Questa tragedia non cade dal cielo. Già lo scorso 16 febbraio il quotidiano inglese “Financial Times” aveva dedicato un’intera pagina allo scandalo malese. L’articolo iniziava con una lettera di congratulazioni scritta nel 2011 a un impiegato della filiale di Singapore da Alfredo Gysi. L’allora Ceo di BSI comunicava tra l’altro la corresponsione di 19 milioni di dollari americani quale segno di gratitudine per i servizi resi. Era il segnale fornito all’opinione pubblica che le autorità di Singapore, il Ministero della giustizia americano e le autorità svizzere stavano ottenendo sempre più numerose prove che la filiale di Singapore di BSI era stato lo snodo principale attraverso cui sono transitati fondi sottratti al fondo statale malese. Da allora a intermittenza si sono susseguite numerose rivelazioni di stampa fino al comunicato ufficiale diffuso ieri dalla FINMA. Questa notizia non è improvvisa, ma è il frutto di un lavoro di indagine che ha portato la nostra autorità di vigilanza a ritenere Direzione e Consiglio di Amministrazione corresponsabili delle violazioni delle norme contro il riciclaggio.
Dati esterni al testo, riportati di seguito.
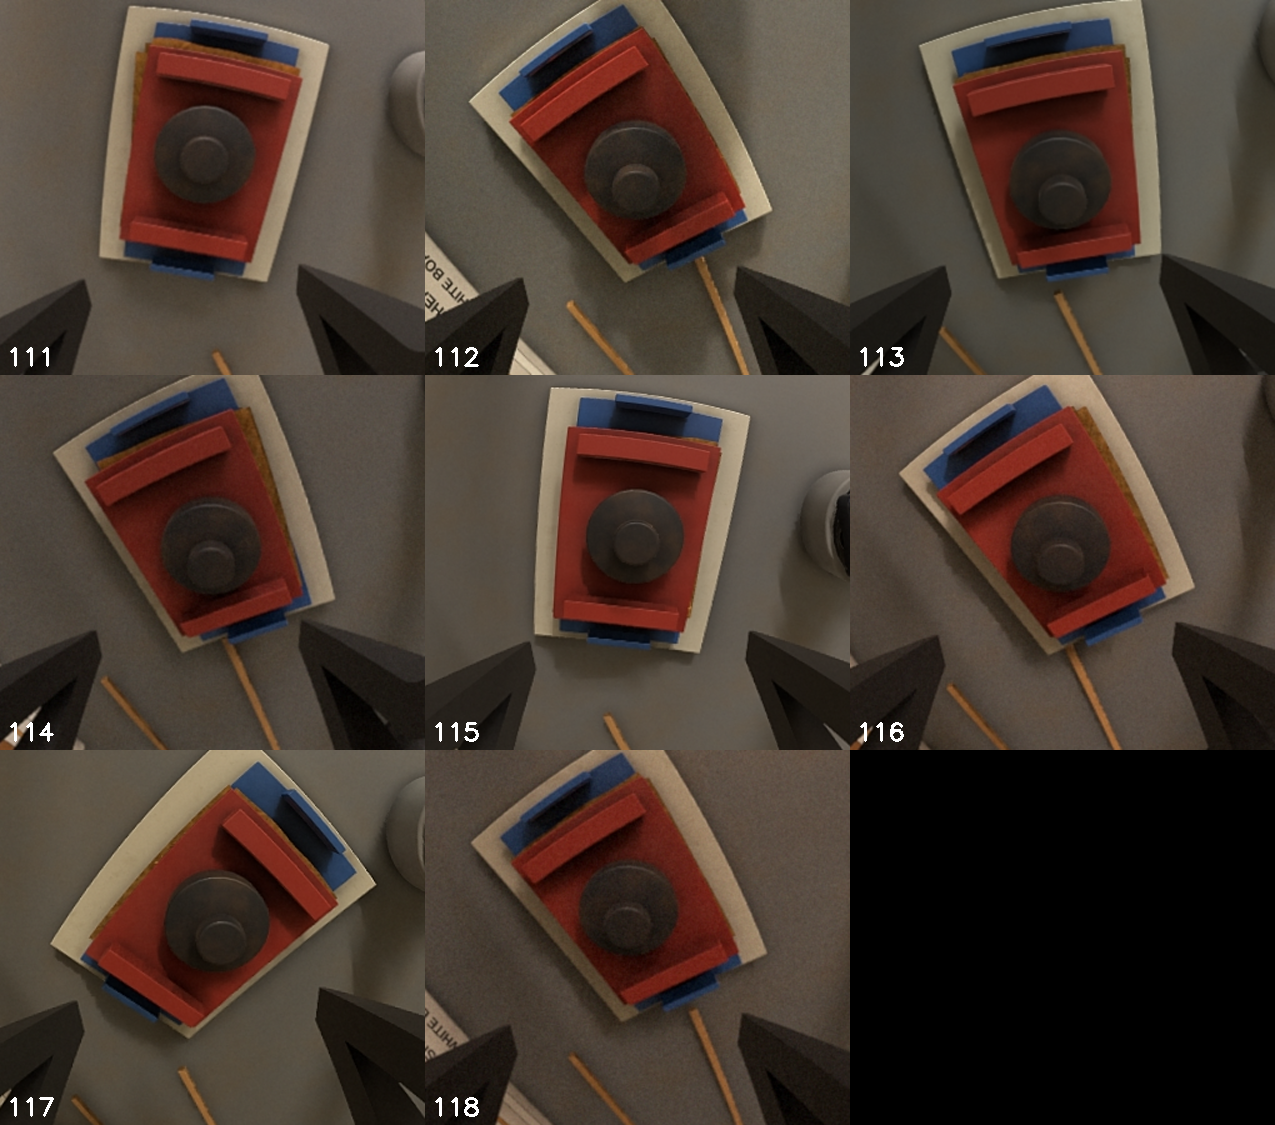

Nel frattempo costoro hanno intascato cospicui bonus ed alcuni hanno anche trasferito il loro domicilio a Londra (forse anche per ragioni fiscali). Si tratta del drammatico epilogo di una cattiva gestione che aveva già portato BSI a perdere circa 2 miliardi di franchi di valore dal momento dell’acquisizione da parte del gruppo italiano Generali alla sua vendita ai brasiliani di BTG Pactual e che ora addirittura la porta all’estinzione.